I hear shouting from the playground equipment as if through water. A boy sails over a platform’s railing. I can’t tell if he was thrown by my bench-mate’s boys or jettisoned himself. All the adults watch. None rise to their feet. Kids fly now, but I’m the only one still with a helicopter instinct. I grip the bench and keep my seat. The hiss of my rebreather is fast and shallow. The air will catch him. It’s like a prayer. The boy somersaults in slow motion, somehow landing on his feet. He bounces and is airborne again, climbing the ropes onto the platforms.
“I’ll never get used to that,” I say.
“My mother says one never stops worrying.”
Her mother says that. I suppose it’s true. Maybe every generation looks askance at the wonders of the next, afraid to trust them.

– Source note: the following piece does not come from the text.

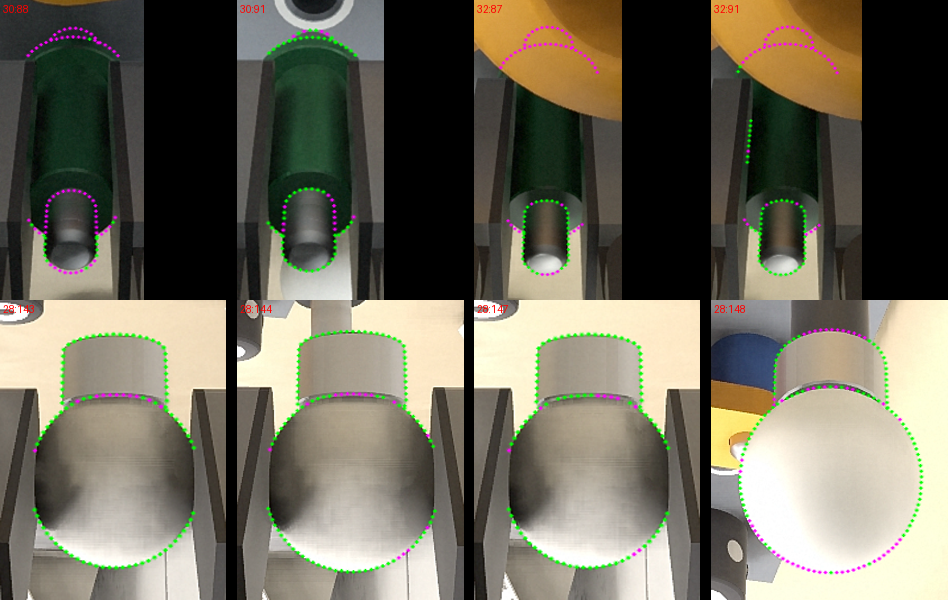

I’m embarrassed and irritated by the sound of my breathing. I’m no invalid. As casually as I can manage, I pull the rebreather from my nostrils. I inhale a thick, wet deluge, and manage not to cough. My chest expands. I’m not drowning. I let it out, and bring it back.
Nisha isn’t roughhousing. She’s talking with girls her age, their voices distorted by the atmospheric soup. But at any moment they could fling themselves from a ladder.
Would you jump off a roof if your friends did? My parents asked me that.
I would if it looked fun, I didn’t dare reply.
How the world has changed.
And it does look fun.
I’m on my feet. I don’t remember rising. I step onto the ladder rung and pull myself up. This movement is familiar, easier than walking. I’m not as strong anymore, but now I’m buoyant. The strange science that resists me walking also holds me up. The young parents watch with amusement, not worry. They’ve learned to trust the world. Can I?
I crawl the bars like my granddaughter, every other one, building momentum in slow motion. I grip the last bar with both hands and kick as though swimming, which I haven’t done in years. My body remembers.
I launch myself into space.

Nice story, Rajiv!
Thanks, Scott! I’ve started to get into a groove of writing older characters (hmm… wonder why?), and am discovering a natural richness to their perspectives. It’s fun.